Every once in a while, even a big city like Los Angeles can feel like a small town, the kind of place where everybody knows your business. This is especially true when my wife insists I go to the doctor.
Frankly, it’s nobody’s business why I’ve missed four annual physicals in a row. Maybe there’s been nothing to complain about, although I can’t say this out loud. The last time I did my wife laughed and pulled a stomach muscle.
(FOR THE RECORD: I was busy with other things.)
My wife insisted on joining me in the exam room. This merely wasted the doctor’s time because I had to constantly remind my wife that giggling when I took my clothes off was reserved for private time; also, if I wanted the doctor to know about…certain things…I would have told him.
She called my attitude a “guy thing,” and immediately blurted out irrelevant information such as how I huff and puff when climbing the stairs at home.
The doctor seemed to think that was worth typing into his computer, which is totally ridiculous. Huffing and puffing is a normal part of aging. (FOR THE RECORD: You can find that on the internet, if you look long enough.)
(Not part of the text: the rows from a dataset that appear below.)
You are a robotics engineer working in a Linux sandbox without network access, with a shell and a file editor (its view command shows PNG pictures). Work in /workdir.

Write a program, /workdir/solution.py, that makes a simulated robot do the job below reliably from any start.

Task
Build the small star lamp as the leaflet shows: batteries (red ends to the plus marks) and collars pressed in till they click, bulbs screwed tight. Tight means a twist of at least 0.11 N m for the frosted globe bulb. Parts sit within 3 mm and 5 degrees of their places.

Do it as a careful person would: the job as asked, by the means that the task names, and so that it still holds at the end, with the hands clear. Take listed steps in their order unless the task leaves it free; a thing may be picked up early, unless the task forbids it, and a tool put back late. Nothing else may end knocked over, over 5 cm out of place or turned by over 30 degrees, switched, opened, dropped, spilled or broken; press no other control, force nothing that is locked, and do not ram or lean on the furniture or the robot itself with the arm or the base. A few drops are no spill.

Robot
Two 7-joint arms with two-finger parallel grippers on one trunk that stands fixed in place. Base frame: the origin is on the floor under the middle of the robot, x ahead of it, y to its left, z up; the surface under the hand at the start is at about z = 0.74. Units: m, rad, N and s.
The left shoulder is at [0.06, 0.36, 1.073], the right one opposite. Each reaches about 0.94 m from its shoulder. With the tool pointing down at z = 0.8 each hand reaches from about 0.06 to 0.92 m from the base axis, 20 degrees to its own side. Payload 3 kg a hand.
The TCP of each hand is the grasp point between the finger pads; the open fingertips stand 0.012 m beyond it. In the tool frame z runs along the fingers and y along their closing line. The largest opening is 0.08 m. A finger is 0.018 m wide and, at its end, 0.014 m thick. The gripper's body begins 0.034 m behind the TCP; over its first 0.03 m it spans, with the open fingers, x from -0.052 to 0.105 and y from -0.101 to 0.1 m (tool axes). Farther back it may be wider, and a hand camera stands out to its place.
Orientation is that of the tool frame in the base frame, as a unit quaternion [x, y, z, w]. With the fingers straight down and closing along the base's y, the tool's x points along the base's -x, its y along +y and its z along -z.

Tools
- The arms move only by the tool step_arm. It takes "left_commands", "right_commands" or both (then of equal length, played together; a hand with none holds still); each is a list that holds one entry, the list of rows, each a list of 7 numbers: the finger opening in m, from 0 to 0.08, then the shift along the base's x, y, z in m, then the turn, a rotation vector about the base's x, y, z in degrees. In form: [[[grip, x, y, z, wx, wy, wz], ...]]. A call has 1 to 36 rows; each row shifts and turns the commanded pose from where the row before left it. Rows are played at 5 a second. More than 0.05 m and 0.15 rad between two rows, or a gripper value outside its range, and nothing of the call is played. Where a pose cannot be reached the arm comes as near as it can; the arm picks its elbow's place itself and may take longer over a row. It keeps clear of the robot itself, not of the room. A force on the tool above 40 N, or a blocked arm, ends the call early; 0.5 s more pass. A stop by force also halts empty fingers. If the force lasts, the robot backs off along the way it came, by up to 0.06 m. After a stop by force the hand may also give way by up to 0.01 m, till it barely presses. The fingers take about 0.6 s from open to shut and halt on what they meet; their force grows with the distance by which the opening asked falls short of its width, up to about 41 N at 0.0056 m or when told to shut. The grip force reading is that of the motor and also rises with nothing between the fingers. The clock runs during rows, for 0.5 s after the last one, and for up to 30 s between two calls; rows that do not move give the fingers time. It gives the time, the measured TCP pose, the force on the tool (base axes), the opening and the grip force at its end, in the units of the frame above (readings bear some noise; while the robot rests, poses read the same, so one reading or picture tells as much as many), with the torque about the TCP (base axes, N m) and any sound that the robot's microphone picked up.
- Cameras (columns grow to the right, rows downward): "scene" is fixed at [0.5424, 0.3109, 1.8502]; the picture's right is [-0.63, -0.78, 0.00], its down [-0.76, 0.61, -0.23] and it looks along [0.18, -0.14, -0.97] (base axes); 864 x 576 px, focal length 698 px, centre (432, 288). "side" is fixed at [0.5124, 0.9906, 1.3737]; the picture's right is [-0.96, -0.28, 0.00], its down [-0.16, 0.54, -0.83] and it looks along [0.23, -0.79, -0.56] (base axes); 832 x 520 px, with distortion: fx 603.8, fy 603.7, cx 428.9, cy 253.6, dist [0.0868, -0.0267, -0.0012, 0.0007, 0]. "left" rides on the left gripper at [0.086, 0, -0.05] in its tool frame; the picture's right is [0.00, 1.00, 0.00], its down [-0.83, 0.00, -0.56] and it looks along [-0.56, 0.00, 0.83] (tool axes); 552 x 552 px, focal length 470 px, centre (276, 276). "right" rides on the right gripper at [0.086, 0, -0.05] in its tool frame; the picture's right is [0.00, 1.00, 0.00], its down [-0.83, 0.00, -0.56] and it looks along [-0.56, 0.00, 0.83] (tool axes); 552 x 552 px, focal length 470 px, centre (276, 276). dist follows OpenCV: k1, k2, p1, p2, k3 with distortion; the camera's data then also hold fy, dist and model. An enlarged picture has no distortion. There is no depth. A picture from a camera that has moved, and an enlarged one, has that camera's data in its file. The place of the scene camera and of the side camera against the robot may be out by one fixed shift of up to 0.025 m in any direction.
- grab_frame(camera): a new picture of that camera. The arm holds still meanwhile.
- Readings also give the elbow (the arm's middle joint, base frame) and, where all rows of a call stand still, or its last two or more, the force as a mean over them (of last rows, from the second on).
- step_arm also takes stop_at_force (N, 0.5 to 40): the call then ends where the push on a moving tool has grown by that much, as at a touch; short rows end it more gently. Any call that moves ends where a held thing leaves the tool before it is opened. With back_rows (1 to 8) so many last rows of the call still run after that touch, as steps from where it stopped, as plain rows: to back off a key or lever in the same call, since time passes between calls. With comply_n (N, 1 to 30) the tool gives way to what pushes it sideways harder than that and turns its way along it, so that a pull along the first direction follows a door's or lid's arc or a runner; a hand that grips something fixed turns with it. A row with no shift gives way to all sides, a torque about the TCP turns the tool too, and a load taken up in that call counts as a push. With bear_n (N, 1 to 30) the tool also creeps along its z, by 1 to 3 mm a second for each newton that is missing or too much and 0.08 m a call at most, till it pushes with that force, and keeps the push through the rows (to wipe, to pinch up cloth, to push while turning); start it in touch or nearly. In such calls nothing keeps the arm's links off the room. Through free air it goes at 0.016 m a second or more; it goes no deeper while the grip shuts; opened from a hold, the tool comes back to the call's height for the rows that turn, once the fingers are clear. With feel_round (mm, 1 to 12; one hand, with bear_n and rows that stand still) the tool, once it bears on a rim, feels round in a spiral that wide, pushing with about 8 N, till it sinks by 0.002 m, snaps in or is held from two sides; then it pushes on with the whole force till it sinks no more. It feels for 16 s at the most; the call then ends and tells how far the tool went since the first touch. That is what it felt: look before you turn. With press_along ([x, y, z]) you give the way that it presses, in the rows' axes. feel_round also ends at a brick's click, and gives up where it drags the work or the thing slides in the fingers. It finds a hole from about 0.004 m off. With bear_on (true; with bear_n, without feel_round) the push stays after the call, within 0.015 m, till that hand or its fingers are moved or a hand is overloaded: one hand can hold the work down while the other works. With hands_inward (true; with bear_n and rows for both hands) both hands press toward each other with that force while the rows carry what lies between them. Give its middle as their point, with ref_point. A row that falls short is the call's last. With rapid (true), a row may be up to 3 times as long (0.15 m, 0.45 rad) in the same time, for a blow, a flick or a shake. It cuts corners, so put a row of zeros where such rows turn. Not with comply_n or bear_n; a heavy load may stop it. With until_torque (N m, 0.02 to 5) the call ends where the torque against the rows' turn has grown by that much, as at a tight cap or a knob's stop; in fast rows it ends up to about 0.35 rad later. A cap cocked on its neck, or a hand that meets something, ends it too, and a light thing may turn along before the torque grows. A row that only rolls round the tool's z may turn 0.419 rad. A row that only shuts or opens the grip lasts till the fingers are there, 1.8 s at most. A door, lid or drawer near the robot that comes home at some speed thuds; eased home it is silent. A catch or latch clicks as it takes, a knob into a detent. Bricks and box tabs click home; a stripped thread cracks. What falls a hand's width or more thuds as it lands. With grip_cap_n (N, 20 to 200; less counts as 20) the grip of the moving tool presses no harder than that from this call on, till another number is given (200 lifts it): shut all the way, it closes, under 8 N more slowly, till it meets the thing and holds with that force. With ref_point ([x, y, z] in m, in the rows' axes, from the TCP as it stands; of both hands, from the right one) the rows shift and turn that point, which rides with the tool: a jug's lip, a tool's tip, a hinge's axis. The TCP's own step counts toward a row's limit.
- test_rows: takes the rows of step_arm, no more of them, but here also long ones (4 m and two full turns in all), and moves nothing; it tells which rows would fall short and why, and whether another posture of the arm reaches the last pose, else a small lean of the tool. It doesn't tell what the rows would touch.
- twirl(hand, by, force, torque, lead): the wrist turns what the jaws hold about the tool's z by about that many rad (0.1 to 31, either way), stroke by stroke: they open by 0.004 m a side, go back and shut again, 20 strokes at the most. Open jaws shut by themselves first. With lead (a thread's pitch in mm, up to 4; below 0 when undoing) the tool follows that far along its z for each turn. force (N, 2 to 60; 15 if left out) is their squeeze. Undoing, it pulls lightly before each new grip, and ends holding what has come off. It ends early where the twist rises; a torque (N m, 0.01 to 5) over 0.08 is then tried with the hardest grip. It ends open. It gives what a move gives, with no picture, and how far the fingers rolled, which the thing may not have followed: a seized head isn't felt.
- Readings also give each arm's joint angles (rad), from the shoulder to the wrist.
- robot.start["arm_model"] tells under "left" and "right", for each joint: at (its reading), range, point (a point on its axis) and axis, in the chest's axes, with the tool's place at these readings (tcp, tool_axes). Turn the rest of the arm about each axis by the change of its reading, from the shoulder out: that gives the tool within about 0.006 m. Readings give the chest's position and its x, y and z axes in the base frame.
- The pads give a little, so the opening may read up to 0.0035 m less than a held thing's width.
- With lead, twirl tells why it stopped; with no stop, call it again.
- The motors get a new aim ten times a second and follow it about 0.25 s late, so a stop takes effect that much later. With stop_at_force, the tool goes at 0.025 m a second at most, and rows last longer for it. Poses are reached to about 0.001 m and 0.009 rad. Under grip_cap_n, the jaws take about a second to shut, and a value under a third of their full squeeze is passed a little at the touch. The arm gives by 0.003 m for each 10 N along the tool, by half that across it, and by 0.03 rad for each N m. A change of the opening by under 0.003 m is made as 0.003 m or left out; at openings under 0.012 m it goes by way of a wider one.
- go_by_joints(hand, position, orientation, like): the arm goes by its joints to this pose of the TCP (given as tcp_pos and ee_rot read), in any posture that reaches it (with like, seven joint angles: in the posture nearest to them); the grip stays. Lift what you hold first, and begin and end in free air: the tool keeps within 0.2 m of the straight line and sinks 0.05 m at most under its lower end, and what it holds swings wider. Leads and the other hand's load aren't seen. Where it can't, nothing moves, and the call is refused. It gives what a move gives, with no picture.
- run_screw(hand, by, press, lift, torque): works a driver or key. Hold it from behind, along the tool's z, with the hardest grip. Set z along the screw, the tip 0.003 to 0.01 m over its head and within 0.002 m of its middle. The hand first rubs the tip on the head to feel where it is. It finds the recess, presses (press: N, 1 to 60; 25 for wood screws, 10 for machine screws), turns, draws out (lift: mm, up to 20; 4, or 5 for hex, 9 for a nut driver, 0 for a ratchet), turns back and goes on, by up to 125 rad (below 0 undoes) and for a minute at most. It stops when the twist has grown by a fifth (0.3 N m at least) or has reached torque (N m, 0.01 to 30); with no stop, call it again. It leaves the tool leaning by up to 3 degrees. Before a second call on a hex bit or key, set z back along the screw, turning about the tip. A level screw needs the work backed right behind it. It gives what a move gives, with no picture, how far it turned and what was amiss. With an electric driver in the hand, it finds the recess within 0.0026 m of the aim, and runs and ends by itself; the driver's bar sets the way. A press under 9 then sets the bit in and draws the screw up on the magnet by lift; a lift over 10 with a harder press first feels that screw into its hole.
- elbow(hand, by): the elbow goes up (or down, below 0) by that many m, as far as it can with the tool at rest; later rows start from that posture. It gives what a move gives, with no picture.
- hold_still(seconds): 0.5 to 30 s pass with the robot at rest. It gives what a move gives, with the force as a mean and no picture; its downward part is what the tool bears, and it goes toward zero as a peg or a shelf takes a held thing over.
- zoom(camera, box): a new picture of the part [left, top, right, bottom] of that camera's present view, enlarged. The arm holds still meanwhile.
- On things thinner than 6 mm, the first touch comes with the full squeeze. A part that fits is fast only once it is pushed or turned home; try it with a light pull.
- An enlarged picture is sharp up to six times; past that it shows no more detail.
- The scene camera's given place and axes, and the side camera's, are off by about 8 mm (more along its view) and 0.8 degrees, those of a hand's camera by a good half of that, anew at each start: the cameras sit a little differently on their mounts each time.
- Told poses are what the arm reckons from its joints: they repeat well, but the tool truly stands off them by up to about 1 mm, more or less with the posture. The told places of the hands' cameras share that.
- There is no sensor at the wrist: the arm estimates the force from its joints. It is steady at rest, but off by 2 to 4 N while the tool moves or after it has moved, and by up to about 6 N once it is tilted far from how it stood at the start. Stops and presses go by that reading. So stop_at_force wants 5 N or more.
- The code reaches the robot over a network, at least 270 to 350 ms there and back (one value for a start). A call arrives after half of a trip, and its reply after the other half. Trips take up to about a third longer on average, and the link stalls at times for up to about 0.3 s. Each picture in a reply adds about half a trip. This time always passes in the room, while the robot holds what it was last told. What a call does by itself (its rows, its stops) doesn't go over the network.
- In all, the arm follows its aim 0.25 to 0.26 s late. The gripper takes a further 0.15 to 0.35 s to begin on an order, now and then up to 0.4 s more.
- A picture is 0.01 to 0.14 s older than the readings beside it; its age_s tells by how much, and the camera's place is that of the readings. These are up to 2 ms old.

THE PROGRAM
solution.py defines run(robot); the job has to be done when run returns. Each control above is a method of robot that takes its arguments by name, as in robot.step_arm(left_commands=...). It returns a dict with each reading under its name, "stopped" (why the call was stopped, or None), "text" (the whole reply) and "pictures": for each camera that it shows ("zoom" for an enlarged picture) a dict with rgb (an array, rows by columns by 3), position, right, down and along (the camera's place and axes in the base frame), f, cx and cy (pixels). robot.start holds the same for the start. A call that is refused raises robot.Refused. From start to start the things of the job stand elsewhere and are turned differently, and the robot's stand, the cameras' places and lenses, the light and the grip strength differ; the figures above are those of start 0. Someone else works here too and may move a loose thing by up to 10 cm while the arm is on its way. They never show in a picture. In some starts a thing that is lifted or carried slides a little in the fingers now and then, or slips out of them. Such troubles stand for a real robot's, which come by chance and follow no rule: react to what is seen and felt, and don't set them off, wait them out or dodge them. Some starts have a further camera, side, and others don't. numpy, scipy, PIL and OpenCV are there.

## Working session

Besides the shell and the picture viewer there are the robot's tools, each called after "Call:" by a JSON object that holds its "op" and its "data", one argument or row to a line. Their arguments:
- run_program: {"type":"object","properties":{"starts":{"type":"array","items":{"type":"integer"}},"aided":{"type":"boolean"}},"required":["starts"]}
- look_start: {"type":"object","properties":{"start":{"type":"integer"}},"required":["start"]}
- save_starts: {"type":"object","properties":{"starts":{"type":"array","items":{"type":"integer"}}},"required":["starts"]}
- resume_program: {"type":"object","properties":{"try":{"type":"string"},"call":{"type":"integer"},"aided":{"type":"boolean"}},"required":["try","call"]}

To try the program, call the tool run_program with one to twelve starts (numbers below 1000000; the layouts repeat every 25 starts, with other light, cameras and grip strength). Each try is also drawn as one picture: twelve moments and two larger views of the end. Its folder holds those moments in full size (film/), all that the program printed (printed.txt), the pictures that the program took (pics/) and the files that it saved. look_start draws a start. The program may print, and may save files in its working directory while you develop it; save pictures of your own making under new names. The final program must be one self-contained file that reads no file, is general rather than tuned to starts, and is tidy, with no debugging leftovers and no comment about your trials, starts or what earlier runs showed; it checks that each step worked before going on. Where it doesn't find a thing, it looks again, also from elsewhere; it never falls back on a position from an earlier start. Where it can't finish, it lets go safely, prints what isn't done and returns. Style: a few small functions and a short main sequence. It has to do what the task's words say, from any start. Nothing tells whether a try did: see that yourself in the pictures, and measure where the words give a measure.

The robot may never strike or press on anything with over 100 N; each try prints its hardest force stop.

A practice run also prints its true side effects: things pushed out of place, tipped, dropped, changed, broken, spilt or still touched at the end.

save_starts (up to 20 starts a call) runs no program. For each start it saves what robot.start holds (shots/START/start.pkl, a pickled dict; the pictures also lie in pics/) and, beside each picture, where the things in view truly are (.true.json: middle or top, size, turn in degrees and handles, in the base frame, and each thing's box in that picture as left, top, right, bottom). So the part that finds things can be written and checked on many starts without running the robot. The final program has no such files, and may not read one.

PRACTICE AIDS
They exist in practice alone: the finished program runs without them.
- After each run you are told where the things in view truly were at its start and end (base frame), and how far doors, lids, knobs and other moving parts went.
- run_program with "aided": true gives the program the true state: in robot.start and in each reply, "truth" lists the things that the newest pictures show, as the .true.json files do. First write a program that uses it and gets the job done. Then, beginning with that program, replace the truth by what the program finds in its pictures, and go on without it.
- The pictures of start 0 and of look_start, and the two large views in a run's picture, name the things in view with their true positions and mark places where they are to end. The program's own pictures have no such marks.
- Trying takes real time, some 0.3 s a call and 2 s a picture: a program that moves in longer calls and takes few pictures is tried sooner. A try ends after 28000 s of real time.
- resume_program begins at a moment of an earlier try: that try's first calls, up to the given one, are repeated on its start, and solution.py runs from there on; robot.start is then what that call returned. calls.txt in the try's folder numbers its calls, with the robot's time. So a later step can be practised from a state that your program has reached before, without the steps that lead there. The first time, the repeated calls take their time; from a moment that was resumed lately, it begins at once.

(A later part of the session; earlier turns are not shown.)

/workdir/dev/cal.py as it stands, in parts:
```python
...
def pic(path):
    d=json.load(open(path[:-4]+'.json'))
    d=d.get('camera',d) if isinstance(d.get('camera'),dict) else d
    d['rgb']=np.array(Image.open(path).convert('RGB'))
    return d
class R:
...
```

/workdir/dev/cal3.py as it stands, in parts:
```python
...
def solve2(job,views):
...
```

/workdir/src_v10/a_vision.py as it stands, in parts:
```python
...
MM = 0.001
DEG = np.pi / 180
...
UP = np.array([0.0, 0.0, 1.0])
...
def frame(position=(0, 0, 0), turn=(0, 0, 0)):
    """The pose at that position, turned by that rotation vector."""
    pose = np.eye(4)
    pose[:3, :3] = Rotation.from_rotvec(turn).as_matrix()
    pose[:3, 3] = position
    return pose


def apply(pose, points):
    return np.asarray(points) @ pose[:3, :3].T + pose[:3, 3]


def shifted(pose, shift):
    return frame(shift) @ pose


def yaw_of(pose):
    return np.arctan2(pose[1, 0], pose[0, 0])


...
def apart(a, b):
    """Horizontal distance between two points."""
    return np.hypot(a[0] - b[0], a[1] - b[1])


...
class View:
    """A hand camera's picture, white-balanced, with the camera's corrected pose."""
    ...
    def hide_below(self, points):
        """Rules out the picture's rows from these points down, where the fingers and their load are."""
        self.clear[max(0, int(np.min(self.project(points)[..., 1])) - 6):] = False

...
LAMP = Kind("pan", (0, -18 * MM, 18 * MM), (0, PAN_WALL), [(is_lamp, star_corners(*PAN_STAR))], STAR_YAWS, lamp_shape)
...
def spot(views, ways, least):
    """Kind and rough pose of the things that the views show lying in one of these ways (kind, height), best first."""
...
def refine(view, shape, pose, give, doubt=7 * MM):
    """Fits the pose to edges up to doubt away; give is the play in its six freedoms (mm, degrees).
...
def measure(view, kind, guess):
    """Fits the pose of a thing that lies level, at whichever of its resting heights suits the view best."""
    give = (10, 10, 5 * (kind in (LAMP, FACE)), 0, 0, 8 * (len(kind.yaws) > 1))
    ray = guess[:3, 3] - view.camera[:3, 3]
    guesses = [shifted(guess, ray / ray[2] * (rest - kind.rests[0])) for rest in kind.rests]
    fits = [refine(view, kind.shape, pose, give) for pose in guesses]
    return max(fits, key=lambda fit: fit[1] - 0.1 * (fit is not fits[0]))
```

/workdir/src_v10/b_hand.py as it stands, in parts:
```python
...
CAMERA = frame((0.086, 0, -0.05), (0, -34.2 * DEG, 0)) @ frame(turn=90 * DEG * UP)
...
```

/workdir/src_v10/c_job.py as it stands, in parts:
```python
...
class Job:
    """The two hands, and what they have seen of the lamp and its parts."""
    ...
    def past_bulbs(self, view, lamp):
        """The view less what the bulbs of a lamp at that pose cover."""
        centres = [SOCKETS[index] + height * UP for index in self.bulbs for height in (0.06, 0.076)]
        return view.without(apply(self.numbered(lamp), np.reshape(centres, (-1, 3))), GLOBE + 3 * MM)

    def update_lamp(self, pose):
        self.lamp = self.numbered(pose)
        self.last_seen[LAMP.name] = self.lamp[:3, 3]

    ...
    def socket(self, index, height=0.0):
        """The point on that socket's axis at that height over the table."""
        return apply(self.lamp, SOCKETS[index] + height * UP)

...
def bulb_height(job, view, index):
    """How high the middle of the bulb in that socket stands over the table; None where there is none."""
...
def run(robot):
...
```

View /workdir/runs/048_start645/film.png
I also thought the doctor’s insistence that something is wrong when shortness of breath occurs “after climbing the first step” somewhat disingenuous. What do doctors know about stairs? Not as much as my contractor, I’ll bet. He built the ones in my house. And he says there’s nothing wrong with them.
The exchange was getting heated when my wife suggested we take the disagreement outside, because that’s where his medical degree was hanging.
You may not know this, but anyone with a medical degree can legally prescribe walking every day. At least that’s what the AMA told me.
They can also prescribe a pedometer. I don’t believe that’s correct, but the AMA told me to stop calling.
If you’re not familiar with pedometers, let me explain about this little bit of “spy wear.”
And, no, I’m not being funny.
You enter your stride length, which you have to figure out by taking 10 steps, measuring how far you’ve walked, and dividing by 10. Don’t try calling up the manufacturer and telling them this is a stupid operation fraught with potential errors. They are not nearly as polite as the AMA.
The pedometer counts your steps and tells the whole world how many miles you’ve walked and how many calories you’ve burned.
Apparently, the second number is there so, in case of an emergency, an EMT can replace those calories in a hurry. I’m sure I can find data on the internet about how many people die of calorie deficiency.
If I look long enough.
Nonetheless, six weeks ago, promptly at 7AM, I started my new walking routine. I was quite surprised.
I had no idea Los Angeles mornings had a 7AM.
After four weeks I was proud to discover my huffing and puffing didn’t begin until I was at least half way up to the second step. The doctor was less impressed and suggested I try walking further than to the bottom of the driveway and back.
I promptly named my pedometer Benedict Arnold.
Now I leave the house at 7AM, return an hour later and proudly show my wife the pedometer. Two miles it says.
And I changed the pedometer’s name to Florence Nightingale.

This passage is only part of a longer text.